Sulmi leads the UAE's push for homegrown innovation with its first fully electric bike

For Rashid Al Salmi, engineering an electric motorbike was more than just a technical challenge; it was a way to express identity and ambition. The founder of Sulmi, the UAE-born mobility innovation company, has spent more than 16 years in the automotive world. Yet nothing, he says, compares to creating a product that reflects the country he grew up in.
“For me, Made in the Emirates is more than a label – it is a declaration of capability, confidence, and identity,” he tells GN Focus. That belief anchors Sulmi’s journey, especially the development of the EB-One Founder’s Edition, the UAE’s first all-electric, AI-powered motorbike designed, engineered, and built entirely in the country.
Al Salmi says the decision to manufacture locally was intentional. “Engineering the EB-One in the UAE was a deliberate decision. It allows us to build local talent, create homegrown IP, and contribute directly to the nation’s industrial strategy under the Ministry of Industry and Advanced Technology (MOIAT) and Operation 300bn. It also sends out a message that we are no longer just consumers of global innovation – we are creators of it.”
The Founder’s Edition is limited to just 200 units, and two-thirds have already been booked. The first customer delivery is scheduled for February 2026, marking the beginning of Sulmi’s entry into the market and the UAE’s push towards high-performance, homegrown electric mobility.
Sulmi’s story began in 2019, when Al Salmi set out to prove that a premium electric motorbike could be designed from scratch in the UAE. By 2023, the team had moved from concept to a full prototype.
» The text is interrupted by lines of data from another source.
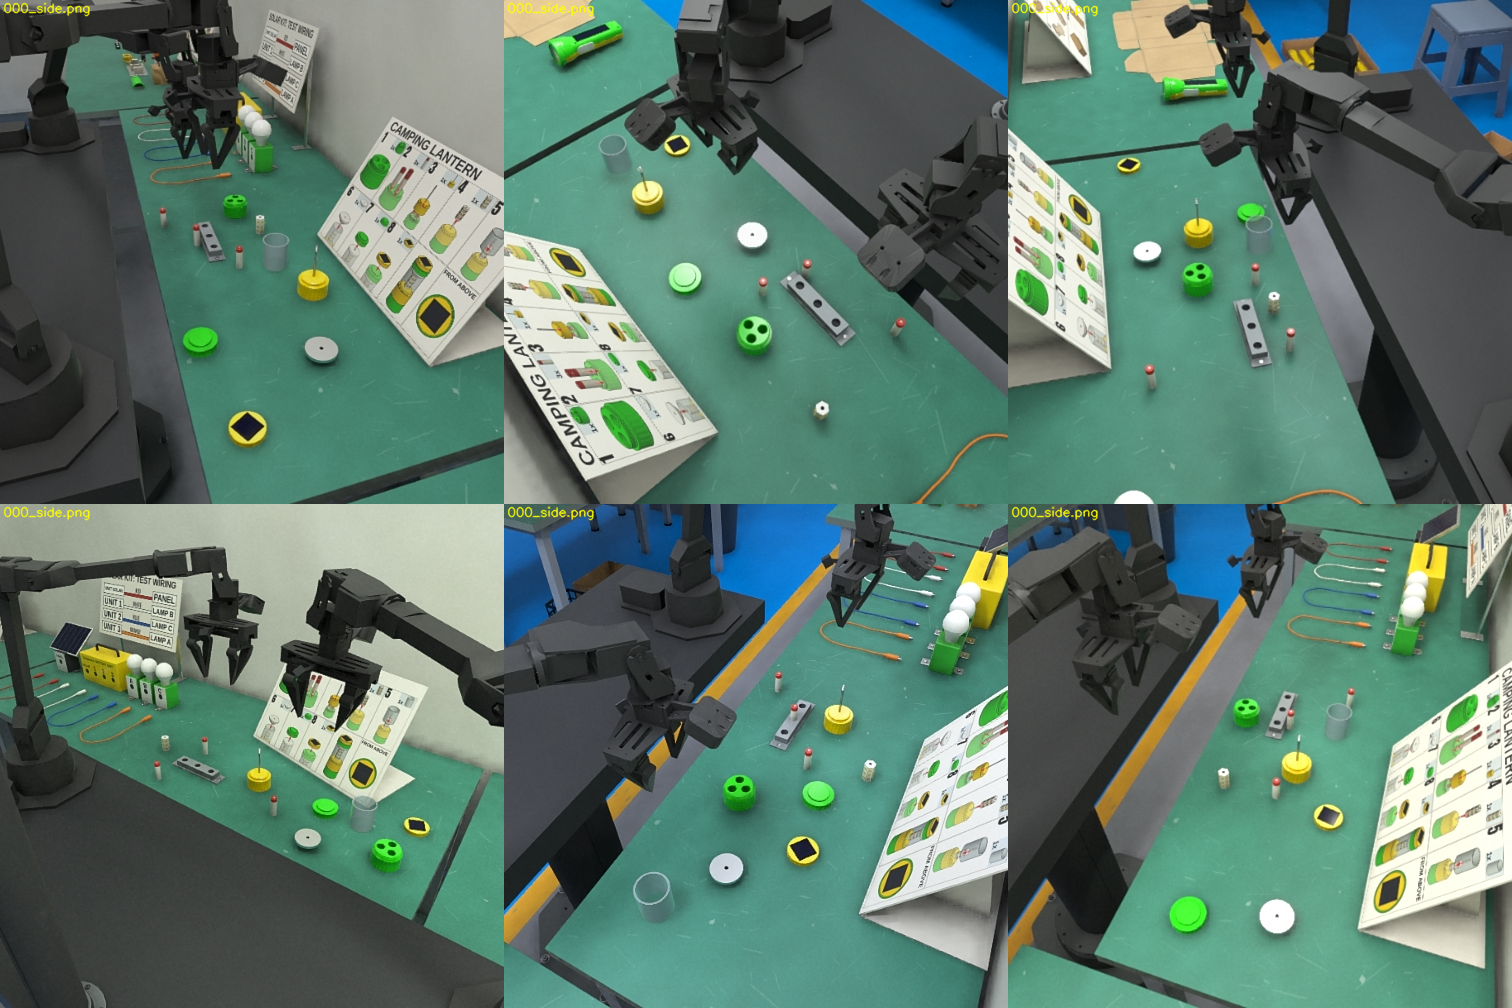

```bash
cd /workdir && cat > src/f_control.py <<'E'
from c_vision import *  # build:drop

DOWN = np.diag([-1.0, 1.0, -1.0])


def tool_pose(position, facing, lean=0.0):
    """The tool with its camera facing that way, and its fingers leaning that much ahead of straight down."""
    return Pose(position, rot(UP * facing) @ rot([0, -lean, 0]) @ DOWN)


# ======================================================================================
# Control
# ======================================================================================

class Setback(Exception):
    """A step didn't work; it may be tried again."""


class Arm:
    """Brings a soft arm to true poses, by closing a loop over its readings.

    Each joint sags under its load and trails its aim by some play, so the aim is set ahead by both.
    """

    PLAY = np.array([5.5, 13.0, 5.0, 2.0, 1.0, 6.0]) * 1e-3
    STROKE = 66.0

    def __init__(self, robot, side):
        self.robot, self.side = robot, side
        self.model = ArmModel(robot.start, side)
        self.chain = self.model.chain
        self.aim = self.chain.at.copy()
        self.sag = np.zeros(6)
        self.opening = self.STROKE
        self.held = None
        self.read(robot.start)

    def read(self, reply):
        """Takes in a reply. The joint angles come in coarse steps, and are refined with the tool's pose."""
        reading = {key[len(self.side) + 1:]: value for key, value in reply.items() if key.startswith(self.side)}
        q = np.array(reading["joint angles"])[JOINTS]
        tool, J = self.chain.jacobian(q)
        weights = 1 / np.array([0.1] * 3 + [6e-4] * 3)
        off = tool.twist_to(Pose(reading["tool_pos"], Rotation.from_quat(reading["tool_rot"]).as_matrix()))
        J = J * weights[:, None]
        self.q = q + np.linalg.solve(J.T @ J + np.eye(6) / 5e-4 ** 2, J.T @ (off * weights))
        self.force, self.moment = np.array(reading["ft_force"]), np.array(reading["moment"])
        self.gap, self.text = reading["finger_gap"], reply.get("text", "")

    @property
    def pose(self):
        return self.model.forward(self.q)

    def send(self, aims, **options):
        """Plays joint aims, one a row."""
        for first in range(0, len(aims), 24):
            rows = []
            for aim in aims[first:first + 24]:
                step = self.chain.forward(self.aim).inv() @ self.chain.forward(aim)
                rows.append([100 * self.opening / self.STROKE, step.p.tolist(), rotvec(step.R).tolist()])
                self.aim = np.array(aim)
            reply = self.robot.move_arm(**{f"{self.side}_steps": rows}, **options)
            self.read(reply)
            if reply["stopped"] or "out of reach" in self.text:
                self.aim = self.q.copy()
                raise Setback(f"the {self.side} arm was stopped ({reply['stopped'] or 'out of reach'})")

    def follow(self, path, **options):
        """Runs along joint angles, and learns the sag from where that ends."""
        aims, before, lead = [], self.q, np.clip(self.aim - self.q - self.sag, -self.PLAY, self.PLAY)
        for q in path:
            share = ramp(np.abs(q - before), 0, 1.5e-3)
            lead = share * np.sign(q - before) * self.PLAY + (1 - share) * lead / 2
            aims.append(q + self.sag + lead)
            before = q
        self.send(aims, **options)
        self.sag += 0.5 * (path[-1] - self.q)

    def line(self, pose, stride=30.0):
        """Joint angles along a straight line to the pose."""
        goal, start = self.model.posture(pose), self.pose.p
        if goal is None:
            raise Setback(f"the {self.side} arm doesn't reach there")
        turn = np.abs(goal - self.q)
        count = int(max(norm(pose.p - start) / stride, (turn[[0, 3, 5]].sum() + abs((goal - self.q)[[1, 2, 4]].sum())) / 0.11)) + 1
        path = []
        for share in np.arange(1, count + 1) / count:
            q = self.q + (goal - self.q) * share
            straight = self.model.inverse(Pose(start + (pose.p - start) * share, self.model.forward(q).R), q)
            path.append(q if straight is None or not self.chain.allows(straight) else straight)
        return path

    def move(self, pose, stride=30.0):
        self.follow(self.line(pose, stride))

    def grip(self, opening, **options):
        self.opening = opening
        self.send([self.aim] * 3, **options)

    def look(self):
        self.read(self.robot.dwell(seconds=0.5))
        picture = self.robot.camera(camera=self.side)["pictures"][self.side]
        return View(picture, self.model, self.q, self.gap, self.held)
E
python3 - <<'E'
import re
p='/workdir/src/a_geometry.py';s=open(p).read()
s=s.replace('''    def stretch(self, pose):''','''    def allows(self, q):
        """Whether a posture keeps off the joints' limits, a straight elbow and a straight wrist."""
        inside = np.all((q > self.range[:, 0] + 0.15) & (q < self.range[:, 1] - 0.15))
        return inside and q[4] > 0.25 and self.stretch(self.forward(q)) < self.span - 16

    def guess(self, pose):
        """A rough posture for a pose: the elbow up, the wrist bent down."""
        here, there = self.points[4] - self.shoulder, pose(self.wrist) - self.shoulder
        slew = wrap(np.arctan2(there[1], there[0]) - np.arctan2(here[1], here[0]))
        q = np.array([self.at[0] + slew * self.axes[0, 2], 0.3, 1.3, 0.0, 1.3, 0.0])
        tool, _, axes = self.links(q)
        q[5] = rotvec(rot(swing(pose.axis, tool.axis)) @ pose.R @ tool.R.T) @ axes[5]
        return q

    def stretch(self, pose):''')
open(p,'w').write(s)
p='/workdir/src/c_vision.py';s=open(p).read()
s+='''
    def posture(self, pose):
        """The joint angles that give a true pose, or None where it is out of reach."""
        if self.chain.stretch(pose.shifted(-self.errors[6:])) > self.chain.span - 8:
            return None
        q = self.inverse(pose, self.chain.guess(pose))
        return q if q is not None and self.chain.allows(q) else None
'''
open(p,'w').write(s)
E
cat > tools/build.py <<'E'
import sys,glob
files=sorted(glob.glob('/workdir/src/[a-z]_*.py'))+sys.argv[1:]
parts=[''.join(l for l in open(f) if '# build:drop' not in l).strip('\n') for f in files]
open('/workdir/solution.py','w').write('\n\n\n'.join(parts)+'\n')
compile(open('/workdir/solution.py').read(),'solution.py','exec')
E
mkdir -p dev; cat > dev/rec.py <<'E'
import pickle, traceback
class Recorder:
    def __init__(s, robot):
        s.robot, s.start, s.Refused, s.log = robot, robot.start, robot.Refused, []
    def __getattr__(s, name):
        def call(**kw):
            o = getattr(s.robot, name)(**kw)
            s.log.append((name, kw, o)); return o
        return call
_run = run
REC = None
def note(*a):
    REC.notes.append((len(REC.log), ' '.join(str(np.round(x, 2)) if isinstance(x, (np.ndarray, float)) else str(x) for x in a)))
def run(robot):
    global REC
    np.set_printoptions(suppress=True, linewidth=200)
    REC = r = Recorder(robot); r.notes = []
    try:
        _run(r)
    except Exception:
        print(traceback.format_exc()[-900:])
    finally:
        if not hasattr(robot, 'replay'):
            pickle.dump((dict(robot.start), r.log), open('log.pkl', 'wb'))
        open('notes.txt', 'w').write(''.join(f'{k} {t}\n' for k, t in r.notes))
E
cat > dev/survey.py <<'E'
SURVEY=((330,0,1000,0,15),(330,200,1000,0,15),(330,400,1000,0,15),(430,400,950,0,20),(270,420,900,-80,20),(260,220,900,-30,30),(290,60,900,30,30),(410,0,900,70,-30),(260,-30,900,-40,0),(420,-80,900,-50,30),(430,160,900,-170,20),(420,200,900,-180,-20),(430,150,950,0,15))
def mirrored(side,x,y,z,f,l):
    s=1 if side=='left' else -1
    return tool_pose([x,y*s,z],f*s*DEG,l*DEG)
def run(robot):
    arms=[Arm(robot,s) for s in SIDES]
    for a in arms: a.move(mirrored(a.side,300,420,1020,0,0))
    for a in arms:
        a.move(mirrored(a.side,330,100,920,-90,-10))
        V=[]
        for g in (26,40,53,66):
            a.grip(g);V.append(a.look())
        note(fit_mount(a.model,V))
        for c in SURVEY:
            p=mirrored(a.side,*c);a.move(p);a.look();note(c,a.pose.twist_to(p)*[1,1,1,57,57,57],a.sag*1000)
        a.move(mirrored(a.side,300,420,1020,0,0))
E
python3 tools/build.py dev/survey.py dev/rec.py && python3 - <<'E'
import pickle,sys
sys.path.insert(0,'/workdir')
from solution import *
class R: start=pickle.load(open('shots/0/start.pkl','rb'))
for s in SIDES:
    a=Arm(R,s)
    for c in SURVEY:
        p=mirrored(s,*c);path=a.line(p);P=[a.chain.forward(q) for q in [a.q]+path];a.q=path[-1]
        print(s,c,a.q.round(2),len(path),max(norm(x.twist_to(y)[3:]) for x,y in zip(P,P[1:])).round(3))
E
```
Today, the EB-One stands as a symbol of what local engineering can achieve.
But building a machine with no regional precedent came with unavoidable challenges.
“There was no roadmap for something like this in the region. We had to write the playbook ourselves,” Al Salmi says.
From drivetrain development to structural engineering, each stage demanded original solutions. The team had to design a drivetrain capable of performing reliably in the UAE’s extreme heat, create a lightweight hybrid structure using metal and 3D-printed composite parts, and integrate SIRA ¬ Sulmi’s real-time AI safety system combining cameras, sensors, and predictive analytics.
“We are engineering a truly homegrown product – not assembled from global kits, but built from first principles,” emphasises Al Salmi.
Sulmi’s work reflects the UAE’s broader move into advanced manufacturing, AI, and sustainable mobility. Al Salmi sees the company contributing on multiple levels.
“Our contribution is threefold,” he explains. “Industrialisation proves that high-tech vehicle manufacturing can happen in the UAE and scale globally. AI mobility is another dimension. With SIRA, the UAE becomes an early builder of AI-powered motorcycle intelligence, not just hardware; and talent creation – every engineer we develop becomes part of the UAE’s future knowledge economy.”
He adds, “Our goal is not just to build a bike, it is to build an ecosystem.”
AI is a core part of that ecosystem. Rashid believes artificial intelligence will shape the region’s future of transportation systems in fundamental ways. “AI will redefine mobility in three core areas: safety, efficiency, and policy,” he says.
SIRA’s features, from 360-degree awareness and real-time risk prediction to adaptive alerts and predictive maintenance, represent the early layers of what AI-driven motorcycle intelligence could look like.
“We see Sulmi as one of the UAE’s early contributors to the foundation of AI-powered transportation.”
His leadership philosophy, he says, is the result of years spent working with machines and learning from people. “My early experience in tuning cars, working in the automotive industry, and running a performance garage taught me perseverance and humility,” he says.
Two personal influences shaped him most. He says, “My father, whose discipline and principles shaped my resilience, and my mentor at Emirates Post, who changed how I understood leadership, purpose, and service.”
Those lessons guide his view that innovation is a responsibility as much as a technical craft.
“These experiences taught me that innovation is not only technical, it is moral. You must believe in your country, believe in people, and never stop trying,” Al Salmi says.
While the EB-One is Sulmi’s starting point, Al Salmi sees it as the foundation for a much larger mobility vision. “Sulmi is a global company born in the UAE and not limited to motorcycles,” he points out.
Over the next decade, the company aims to build multiple electric vehicle platforms, expand SIRA into one of the world’s leading motorcycle autonomy systems, grow Sulmi Energy with advanced smart battery technologies, and establish manufacturing operations both in the UAE and internationally.
“What excites me most is not the product – it is the possibility that the UAE will have its own mobility champion,” he says.